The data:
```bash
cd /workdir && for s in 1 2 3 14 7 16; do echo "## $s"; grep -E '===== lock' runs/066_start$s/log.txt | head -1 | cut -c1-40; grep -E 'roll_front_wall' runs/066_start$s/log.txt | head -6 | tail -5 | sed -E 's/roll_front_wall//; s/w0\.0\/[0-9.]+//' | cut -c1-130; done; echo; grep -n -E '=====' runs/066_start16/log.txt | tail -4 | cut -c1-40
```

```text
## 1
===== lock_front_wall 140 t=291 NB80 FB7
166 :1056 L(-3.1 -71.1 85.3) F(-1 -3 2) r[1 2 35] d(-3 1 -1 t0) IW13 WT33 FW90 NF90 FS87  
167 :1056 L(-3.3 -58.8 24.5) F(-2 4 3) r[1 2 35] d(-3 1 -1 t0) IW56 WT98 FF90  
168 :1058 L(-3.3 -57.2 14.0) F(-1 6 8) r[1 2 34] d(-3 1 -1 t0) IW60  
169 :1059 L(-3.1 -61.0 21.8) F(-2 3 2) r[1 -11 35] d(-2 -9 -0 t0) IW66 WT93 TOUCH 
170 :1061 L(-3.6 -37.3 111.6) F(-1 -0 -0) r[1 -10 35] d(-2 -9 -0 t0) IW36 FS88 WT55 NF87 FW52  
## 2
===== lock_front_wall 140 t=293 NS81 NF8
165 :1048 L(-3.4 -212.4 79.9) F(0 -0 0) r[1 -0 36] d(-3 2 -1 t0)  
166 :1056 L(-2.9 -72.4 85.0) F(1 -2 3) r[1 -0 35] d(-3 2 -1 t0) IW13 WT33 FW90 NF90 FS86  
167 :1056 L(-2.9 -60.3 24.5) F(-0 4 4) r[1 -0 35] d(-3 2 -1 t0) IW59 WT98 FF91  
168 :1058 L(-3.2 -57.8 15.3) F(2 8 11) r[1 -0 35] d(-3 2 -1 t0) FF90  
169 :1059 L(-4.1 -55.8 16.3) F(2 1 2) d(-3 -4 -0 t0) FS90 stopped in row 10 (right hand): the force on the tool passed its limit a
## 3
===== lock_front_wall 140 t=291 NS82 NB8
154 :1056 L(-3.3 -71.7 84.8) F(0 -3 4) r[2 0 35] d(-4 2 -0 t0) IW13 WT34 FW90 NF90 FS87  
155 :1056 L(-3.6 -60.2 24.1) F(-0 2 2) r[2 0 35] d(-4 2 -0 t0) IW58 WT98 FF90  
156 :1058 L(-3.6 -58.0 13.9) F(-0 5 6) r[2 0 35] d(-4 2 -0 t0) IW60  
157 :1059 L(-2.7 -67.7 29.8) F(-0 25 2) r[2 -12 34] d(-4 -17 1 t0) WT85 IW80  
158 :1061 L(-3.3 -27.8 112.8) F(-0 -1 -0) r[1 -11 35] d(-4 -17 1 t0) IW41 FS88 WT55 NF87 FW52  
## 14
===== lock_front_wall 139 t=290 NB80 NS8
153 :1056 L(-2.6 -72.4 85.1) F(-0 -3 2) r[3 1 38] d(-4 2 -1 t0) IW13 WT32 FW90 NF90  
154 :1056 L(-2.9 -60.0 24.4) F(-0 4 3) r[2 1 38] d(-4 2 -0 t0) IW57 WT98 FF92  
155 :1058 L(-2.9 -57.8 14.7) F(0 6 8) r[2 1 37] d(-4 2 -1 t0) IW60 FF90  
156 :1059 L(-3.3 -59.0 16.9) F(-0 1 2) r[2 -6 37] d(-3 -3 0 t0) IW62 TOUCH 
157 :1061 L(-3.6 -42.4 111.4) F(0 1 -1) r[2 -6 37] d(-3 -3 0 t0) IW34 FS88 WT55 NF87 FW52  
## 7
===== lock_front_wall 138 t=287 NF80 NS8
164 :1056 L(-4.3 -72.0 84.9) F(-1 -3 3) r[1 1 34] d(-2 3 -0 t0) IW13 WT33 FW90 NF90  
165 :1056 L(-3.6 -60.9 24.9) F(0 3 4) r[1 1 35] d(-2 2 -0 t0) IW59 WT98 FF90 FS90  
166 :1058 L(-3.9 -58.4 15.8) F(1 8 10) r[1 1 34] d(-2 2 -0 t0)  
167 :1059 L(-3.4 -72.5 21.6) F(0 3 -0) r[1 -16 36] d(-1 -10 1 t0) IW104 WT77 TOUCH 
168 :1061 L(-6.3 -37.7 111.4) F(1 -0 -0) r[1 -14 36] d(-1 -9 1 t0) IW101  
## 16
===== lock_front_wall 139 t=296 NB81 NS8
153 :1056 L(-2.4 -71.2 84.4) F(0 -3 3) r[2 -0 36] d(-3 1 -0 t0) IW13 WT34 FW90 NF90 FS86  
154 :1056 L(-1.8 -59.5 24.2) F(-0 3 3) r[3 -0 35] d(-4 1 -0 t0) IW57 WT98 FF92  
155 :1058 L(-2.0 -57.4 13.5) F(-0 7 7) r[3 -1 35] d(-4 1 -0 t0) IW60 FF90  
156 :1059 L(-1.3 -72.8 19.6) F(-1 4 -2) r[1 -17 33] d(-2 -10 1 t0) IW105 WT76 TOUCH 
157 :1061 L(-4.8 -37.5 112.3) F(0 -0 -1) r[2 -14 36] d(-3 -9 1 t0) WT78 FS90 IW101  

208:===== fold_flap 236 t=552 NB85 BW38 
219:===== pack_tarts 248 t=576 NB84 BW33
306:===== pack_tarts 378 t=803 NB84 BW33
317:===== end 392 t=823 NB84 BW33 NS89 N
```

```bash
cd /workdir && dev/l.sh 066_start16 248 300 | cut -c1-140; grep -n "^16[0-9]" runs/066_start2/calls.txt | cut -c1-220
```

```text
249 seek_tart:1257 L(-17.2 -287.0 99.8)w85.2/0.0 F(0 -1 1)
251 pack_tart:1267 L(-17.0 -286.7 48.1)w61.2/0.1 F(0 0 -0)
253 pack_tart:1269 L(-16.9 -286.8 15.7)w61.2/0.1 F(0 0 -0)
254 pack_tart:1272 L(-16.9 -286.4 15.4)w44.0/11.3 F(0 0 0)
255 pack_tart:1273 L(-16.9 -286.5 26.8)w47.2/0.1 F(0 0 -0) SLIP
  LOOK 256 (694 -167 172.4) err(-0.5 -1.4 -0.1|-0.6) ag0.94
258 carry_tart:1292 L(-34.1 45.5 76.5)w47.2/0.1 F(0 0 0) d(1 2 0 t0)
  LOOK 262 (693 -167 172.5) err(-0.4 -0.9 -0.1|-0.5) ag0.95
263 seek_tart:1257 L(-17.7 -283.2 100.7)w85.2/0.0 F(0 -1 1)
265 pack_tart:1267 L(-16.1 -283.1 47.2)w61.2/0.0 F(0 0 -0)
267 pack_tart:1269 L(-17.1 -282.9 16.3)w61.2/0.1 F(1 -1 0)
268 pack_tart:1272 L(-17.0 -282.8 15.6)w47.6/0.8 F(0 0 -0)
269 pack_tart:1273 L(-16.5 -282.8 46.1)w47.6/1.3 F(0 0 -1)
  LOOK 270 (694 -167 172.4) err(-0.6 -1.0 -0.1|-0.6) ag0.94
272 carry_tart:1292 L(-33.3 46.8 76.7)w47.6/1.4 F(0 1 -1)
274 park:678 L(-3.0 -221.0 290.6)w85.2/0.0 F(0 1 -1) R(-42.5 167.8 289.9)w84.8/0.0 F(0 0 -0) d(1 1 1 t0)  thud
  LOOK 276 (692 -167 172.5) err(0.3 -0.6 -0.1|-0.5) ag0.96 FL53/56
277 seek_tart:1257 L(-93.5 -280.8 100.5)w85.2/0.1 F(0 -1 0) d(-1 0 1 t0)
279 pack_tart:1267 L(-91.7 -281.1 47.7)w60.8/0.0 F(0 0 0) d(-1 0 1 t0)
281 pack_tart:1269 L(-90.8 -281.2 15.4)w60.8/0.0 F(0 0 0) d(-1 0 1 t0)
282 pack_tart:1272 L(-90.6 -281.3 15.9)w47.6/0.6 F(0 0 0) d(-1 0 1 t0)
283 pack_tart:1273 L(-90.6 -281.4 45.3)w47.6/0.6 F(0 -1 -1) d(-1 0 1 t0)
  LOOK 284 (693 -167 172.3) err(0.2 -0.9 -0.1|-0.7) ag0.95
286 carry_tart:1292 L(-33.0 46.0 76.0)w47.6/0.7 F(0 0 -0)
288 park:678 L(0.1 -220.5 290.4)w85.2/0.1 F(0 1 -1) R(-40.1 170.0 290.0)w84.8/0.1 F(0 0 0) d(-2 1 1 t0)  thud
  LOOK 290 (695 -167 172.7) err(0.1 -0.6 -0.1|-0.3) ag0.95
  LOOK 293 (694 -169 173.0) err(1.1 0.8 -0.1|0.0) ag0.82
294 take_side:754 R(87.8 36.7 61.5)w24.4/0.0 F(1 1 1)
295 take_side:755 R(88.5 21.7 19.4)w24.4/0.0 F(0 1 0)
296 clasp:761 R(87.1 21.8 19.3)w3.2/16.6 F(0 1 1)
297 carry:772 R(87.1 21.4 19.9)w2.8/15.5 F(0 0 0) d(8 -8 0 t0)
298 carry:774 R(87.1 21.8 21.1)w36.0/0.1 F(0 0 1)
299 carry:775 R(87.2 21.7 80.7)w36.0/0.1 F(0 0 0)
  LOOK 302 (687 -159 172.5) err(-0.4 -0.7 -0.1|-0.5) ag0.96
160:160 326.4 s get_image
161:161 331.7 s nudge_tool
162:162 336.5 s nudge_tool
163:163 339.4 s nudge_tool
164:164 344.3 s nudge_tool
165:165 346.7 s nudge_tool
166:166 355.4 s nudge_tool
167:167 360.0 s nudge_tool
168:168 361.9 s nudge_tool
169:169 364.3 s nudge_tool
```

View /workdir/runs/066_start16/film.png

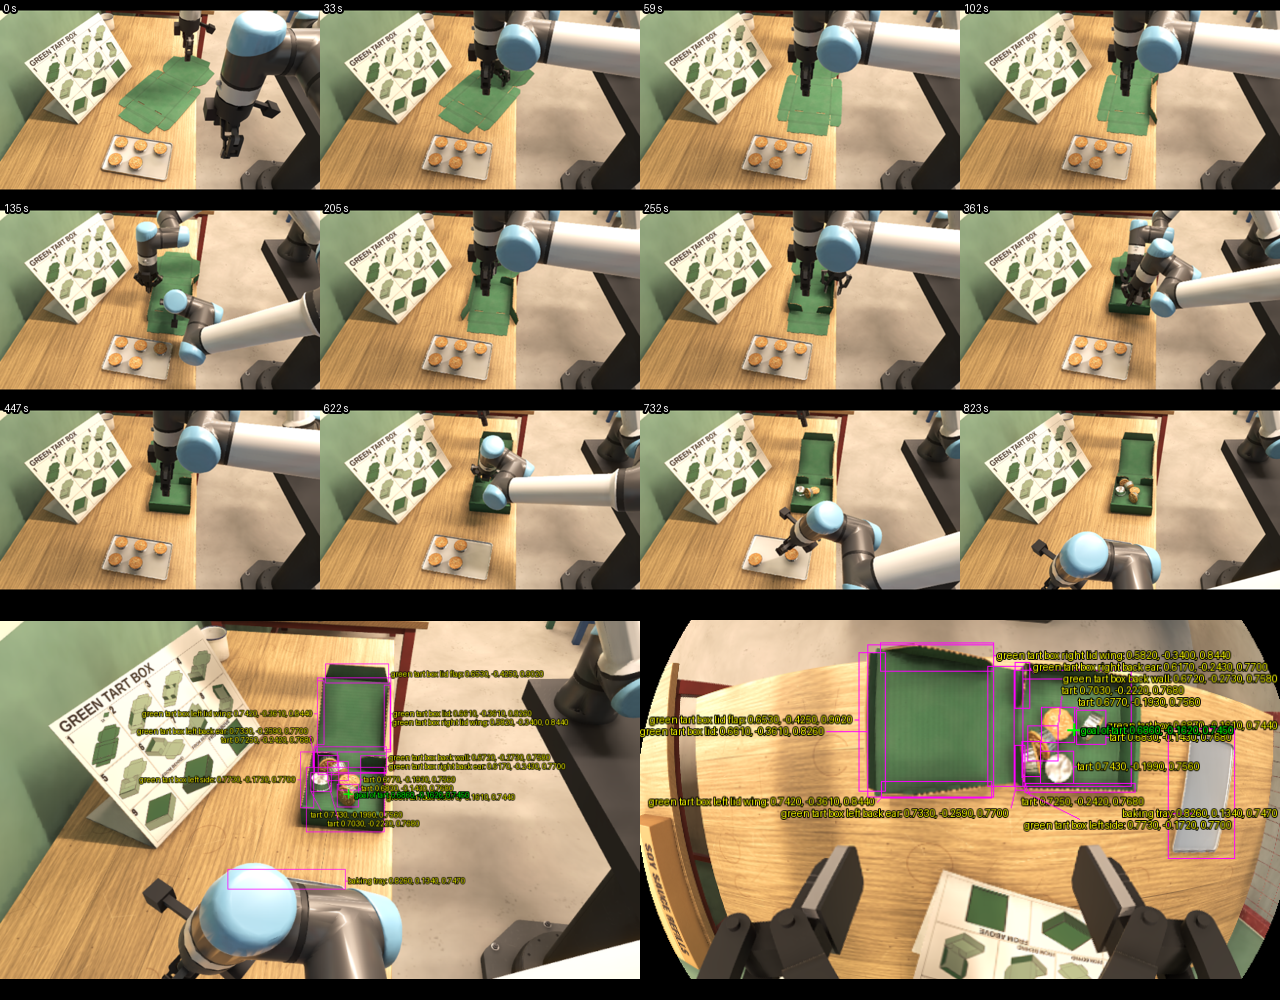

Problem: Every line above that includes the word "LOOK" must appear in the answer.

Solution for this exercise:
  LOOK 256 (694 -167 172.4) err(-0.5 -1.4 -0.1|-0.6) ag0.94
  LOOK 262 (693 -167 172.5) err(-0.4 -0.9 -0.1|-0.5) ag0.95
  LOOK 270 (694 -167 172.4) err(-0.6 -1.0 -0.1|-0.6) ag0.94
  LOOK 276 (692 -167 172.5) err(0.3 -0.6 -0.1|-0.5) ag0.96 FL53/56
  LOOK 284 (693 -167 172.3) err(0.2 -0.9 -0.1|-0.7) ag0.95
  LOOK 290 (695 -167 172.7) err(0.1 -0.6 -0.1|-0.3) ag0.95
  LOOK 293 (694 -169 173.0) err(1.1 0.8 -0.1|0.0) ag0.82
  LOOK 302 (687 -159 172.5) err(-0.4 -0.7 -0.1|-0.5) ag0.96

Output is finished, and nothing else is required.